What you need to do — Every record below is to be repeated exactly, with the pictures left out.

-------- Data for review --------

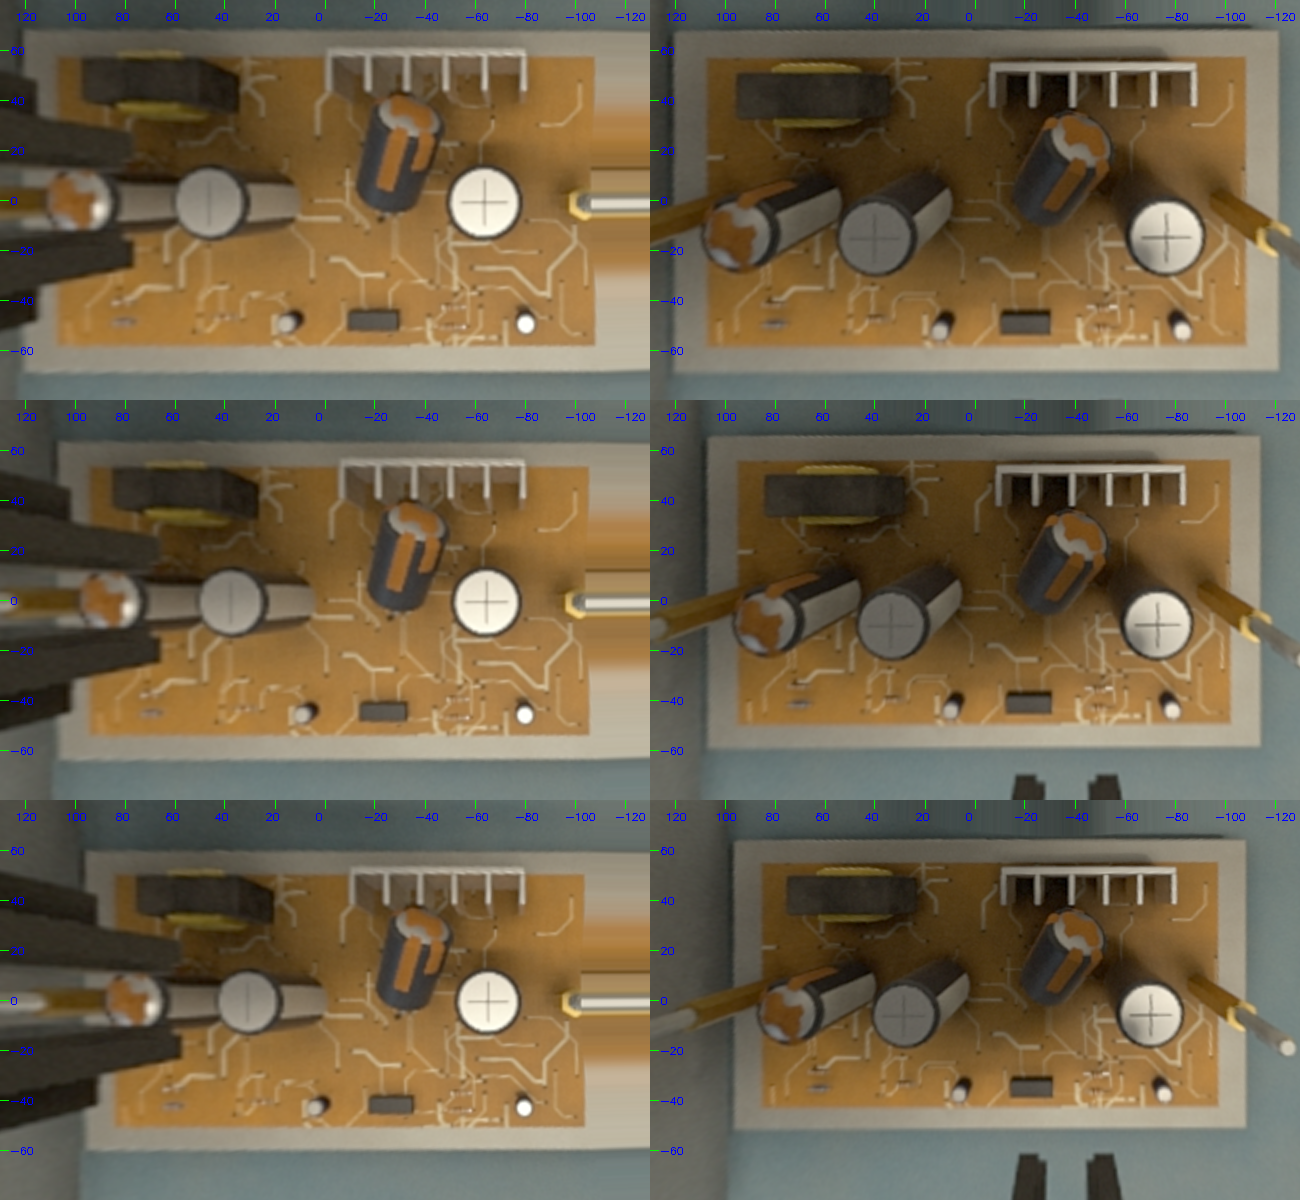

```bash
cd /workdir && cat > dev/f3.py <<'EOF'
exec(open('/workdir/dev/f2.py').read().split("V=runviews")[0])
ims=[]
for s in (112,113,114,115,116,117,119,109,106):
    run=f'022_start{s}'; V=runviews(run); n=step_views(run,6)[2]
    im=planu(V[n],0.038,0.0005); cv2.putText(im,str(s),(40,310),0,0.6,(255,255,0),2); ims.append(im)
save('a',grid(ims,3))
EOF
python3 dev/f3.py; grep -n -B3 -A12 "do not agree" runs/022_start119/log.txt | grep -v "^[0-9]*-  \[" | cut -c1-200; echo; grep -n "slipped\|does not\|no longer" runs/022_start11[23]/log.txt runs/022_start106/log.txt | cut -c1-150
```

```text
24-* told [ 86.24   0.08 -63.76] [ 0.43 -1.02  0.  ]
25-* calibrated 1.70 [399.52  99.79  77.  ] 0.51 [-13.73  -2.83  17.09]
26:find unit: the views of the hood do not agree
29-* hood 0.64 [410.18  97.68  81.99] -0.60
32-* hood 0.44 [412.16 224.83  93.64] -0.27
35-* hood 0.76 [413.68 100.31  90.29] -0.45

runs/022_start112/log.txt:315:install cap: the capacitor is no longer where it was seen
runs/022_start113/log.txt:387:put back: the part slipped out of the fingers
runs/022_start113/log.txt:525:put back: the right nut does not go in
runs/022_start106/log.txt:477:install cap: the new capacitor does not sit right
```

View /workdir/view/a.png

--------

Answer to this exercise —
```bash
cd /workdir && cat > dev/f3.py <<'EOF'
exec(open('/workdir/dev/f2.py').read().split("V=runviews")[0])
ims=[]
for s in (112,113,114,115,116,117,119,109,106):
    run=f'022_start{s}'; V=runviews(run); n=step_views(run,6)[2]
    im=planu(V[n],0.038,0.0005); cv2.putText(im,str(s),(40,310),0,0.6,(255,255,0),2); ims.append(im)
save('a',grid(ims,3))
EOF
python3 dev/f3.py; grep -n -B3 -A12 "do not agree" runs/022_start119/log.txt | grep -v "^[0-9]*-  \[" | cut -c1-200; echo; grep -n "slipped\|does not\|no longer" runs/022_start11[23]/log.txt runs/022_start106/log.txt | cut -c1-150
```

```text
24-* told [ 86.24   0.08 -63.76] [ 0.43 -1.02  0.  ]
25-* calibrated 1.70 [399.52  99.79  77.  ] 0.51 [-13.73  -2.83  17.09]
26:find unit: the views of the hood do not agree
29-* hood 0.64 [410.18  97.68  81.99] -0.60
32-* hood 0.44 [412.16 224.83  93.64] -0.27
35-* hood 0.76 [413.68 100.31  90.29] -0.45

runs/022_start112/log.txt:315:install cap: the capacitor is no longer where it was seen
runs/022_start113/log.txt:387:put back: the part slipped out of the fingers
runs/022_start113/log.txt:525:put back: the right nut does not go in
runs/022_start106/log.txt:477:install cap: the new capacitor does not sit right
```

View /workdir/view/a.png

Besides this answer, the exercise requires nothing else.